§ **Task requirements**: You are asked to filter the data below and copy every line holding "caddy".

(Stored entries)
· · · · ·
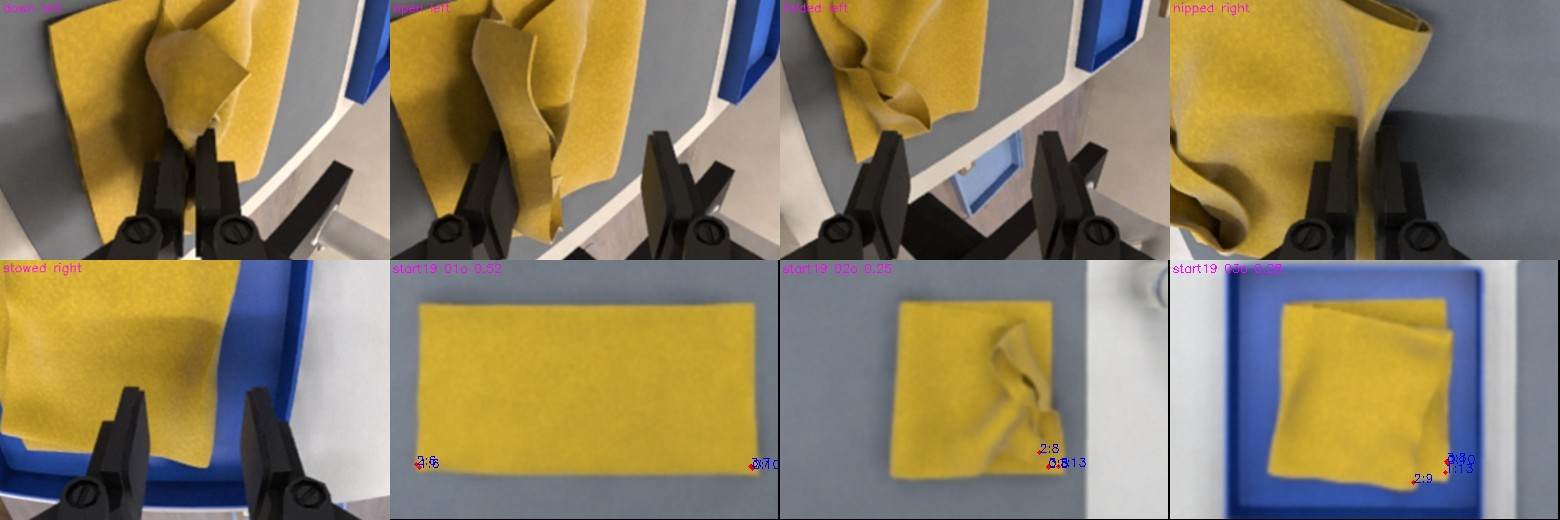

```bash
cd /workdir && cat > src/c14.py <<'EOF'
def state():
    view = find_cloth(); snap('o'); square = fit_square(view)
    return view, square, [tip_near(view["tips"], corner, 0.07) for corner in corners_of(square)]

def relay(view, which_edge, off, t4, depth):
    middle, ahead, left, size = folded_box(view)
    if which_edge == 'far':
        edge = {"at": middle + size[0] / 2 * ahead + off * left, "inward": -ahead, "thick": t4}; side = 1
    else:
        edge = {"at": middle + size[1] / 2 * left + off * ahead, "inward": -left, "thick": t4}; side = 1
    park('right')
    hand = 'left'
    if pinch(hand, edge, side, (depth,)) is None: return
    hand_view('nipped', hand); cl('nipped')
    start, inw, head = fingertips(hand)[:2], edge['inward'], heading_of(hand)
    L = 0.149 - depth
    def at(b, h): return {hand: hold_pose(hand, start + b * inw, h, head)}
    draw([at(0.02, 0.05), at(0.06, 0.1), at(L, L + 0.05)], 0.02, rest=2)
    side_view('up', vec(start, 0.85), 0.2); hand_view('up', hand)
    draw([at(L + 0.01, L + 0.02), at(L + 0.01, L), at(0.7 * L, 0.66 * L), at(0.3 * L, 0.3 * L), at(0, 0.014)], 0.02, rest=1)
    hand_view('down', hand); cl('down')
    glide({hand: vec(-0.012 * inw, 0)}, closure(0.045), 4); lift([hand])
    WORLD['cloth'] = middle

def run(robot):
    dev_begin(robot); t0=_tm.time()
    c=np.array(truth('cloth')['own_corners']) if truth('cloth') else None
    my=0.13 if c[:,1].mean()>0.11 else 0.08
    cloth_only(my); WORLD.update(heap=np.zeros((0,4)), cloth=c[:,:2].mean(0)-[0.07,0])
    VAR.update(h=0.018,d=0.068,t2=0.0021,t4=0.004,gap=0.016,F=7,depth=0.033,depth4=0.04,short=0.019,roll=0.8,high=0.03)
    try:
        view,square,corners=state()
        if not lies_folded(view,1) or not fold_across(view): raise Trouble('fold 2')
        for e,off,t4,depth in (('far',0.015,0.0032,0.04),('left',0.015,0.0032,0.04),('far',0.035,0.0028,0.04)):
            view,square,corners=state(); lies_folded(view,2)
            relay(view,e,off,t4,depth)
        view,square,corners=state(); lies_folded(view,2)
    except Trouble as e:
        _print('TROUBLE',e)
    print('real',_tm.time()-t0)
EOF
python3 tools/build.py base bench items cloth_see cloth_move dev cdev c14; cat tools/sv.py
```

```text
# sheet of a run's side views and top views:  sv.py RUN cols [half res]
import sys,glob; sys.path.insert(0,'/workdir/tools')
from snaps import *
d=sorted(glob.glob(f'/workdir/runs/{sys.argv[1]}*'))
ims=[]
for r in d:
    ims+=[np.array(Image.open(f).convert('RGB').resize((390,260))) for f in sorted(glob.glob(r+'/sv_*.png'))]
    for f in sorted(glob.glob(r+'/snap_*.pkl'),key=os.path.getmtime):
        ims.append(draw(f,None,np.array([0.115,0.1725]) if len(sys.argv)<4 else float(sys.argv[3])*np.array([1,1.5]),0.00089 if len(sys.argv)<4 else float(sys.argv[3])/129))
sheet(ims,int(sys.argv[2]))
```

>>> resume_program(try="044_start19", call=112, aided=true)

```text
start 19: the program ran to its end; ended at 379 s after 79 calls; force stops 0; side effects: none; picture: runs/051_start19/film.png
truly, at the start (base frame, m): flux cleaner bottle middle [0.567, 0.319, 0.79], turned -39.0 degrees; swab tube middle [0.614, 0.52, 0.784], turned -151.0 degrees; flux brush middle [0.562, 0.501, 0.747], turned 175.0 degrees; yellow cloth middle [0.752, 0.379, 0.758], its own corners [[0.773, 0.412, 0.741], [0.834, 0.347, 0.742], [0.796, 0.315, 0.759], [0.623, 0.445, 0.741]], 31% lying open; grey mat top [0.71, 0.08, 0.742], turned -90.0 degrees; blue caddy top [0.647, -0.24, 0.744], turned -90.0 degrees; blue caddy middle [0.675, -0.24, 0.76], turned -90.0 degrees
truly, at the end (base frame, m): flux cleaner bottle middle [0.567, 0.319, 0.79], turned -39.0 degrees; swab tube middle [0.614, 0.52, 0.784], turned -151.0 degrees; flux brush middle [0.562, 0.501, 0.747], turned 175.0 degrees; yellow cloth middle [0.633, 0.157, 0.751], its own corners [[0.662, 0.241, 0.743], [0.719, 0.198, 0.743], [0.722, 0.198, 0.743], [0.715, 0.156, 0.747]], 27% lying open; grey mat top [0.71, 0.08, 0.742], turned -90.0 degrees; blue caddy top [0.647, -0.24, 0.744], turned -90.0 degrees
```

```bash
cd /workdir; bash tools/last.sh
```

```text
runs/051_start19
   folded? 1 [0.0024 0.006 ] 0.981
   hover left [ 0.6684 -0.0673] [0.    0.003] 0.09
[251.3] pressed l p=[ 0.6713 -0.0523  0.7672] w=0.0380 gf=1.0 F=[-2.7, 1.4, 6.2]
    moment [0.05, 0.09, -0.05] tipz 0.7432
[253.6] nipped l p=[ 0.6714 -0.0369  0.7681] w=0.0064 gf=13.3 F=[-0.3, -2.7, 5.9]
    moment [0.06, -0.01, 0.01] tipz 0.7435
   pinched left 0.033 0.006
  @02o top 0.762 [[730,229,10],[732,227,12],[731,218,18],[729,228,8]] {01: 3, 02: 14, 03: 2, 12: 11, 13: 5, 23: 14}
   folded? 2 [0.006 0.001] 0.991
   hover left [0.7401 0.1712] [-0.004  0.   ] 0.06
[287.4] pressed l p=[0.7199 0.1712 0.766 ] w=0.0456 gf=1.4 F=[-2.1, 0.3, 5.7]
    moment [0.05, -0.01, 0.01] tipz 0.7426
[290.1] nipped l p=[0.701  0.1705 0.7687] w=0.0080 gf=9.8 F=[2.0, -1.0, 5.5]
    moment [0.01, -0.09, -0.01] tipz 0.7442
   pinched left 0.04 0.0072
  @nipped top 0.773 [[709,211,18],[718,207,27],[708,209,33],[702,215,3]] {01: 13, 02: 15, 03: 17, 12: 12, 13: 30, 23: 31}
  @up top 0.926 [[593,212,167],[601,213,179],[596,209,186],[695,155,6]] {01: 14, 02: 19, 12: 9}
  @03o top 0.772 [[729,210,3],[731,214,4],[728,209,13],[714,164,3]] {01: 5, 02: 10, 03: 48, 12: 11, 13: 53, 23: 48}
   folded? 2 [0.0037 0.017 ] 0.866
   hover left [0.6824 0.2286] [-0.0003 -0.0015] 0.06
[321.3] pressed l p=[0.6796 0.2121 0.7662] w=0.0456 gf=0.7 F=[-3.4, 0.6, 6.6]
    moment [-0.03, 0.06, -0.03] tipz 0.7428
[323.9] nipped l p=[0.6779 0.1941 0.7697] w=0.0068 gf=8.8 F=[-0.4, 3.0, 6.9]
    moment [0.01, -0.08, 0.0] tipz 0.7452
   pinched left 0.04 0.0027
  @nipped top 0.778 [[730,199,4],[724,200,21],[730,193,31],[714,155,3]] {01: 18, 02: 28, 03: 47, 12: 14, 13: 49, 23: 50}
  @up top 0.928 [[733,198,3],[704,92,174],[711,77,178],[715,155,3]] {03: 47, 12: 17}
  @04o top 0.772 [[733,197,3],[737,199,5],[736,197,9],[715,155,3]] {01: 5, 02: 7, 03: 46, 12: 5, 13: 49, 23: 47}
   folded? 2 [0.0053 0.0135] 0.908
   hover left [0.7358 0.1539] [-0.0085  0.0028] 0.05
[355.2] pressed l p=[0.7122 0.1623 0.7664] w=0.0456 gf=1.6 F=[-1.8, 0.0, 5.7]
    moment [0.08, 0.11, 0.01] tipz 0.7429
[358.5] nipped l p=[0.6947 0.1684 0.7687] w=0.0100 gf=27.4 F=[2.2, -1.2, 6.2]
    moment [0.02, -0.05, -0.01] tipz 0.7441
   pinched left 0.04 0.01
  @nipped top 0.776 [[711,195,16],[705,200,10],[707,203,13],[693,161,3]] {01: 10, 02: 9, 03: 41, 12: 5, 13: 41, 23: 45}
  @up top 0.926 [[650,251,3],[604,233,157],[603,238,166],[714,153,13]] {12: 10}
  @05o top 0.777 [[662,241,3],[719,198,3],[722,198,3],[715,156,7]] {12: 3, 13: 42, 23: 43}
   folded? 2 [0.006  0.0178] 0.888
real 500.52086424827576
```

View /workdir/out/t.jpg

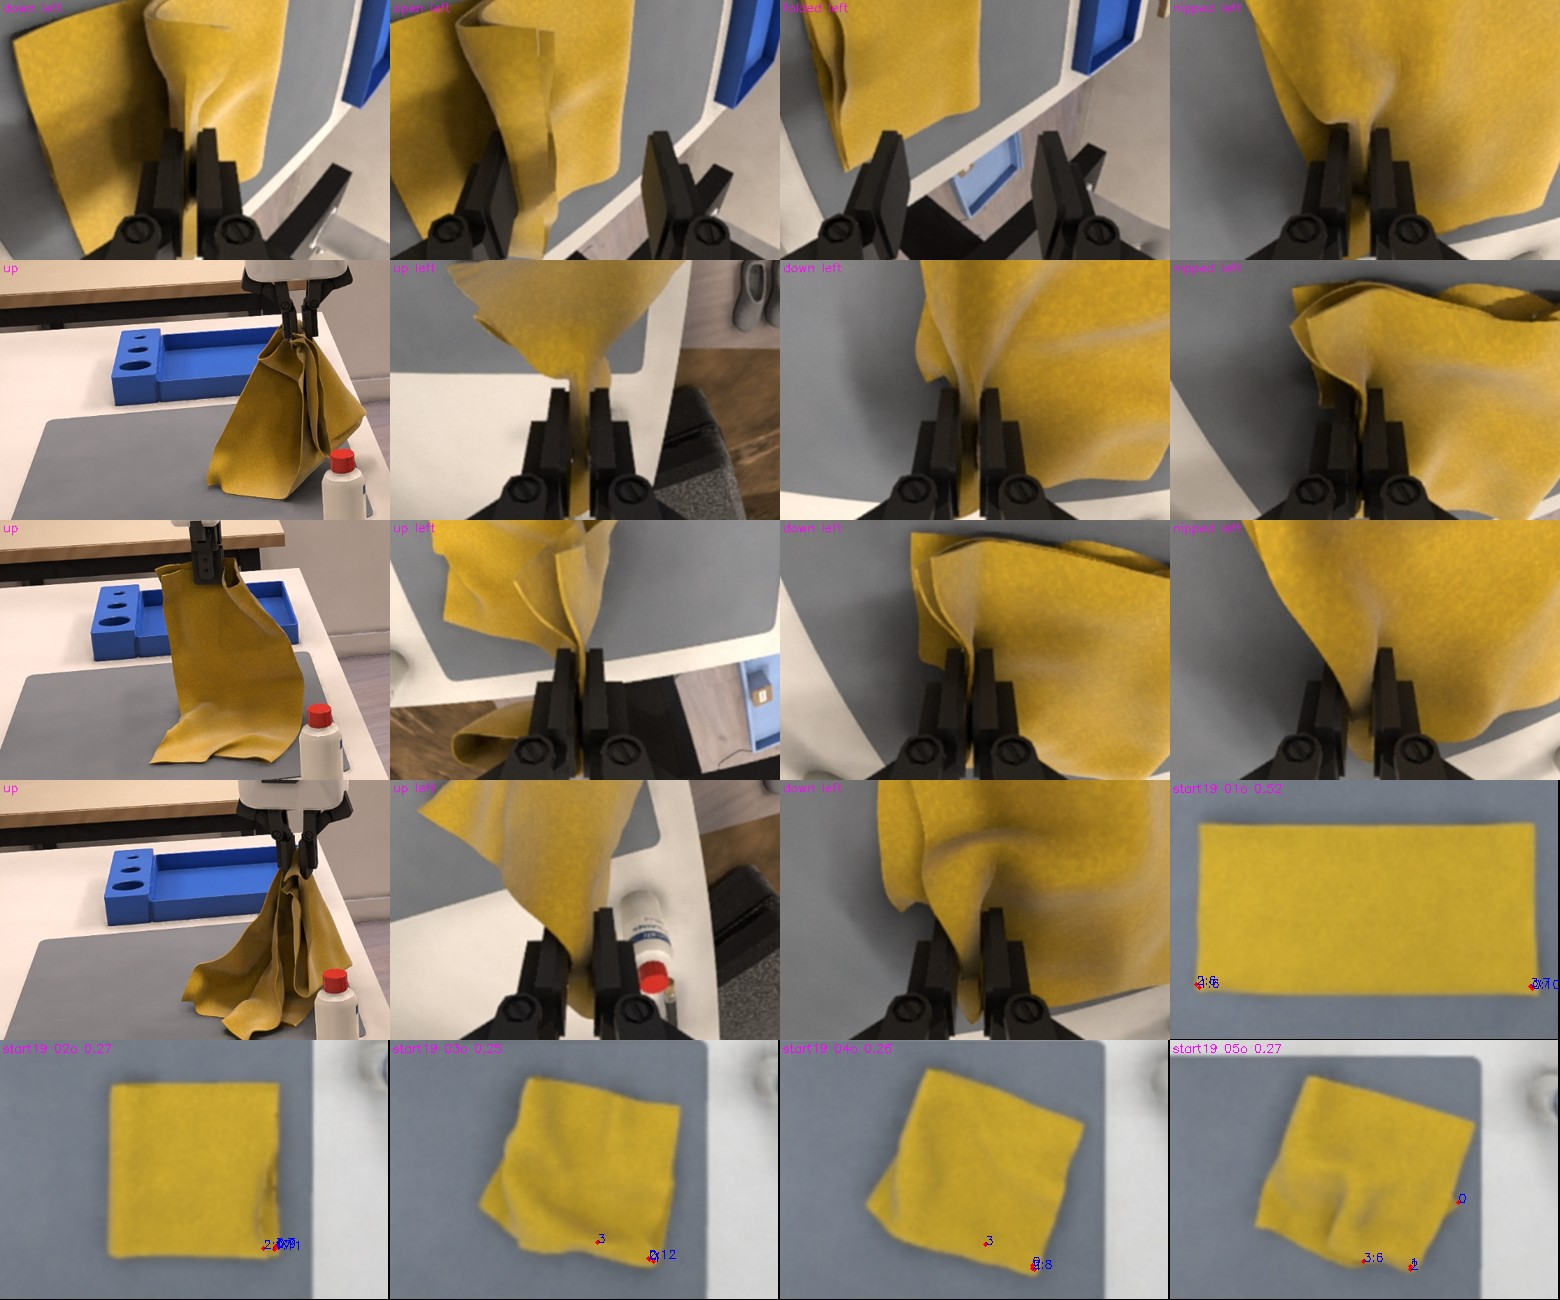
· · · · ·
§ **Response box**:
truly, at the start (base frame, m): flux cleaner bottle middle [0.567, 0.319, 0.79], turned -39.0 degrees; swab tube middle [0.614, 0.52, 0.784], turned -151.0 degrees; flux brush middle [0.562, 0.501, 0.747], turned 175.0 degrees; yellow cloth middle [0.752, 0.379, 0.758], its own corners [[0.773, 0.412, 0.741], [0.834, 0.347, 0.742], [0.796, 0.315, 0.759], [0.623, 0.445, 0.741]], 31% lying open; grey mat top [0.71, 0.08, 0.742], turned -90.0 degrees; blue caddy top [0.647, -0.24, 0.744], turned -90.0 degrees; blue caddy middle [0.675, -0.24, 0.76], turned -90.0 degrees
truly, at the end (base frame, m): flux cleaner bottle middle [0.567, 0.319, 0.79], turned -39.0 degrees; swab tube middle [0.614, 0.52, 0.784], turned -151.0 degrees; flux brush middle [0.562, 0.501, 0.747], turned 175.0 degrees; yellow cloth middle [0.633, 0.157, 0.751], its own corners [[0.662, 0.241, 0.743], [0.719, 0.198, 0.743], [0.722, 0.198, 0.743], [0.715, 0.156, 0.747]], 27% lying open; grey mat top [0.71, 0.08, 0.742], turned -90.0 degrees; blue caddy top [0.647, -0.24, 0.744], turned -90.0 degrees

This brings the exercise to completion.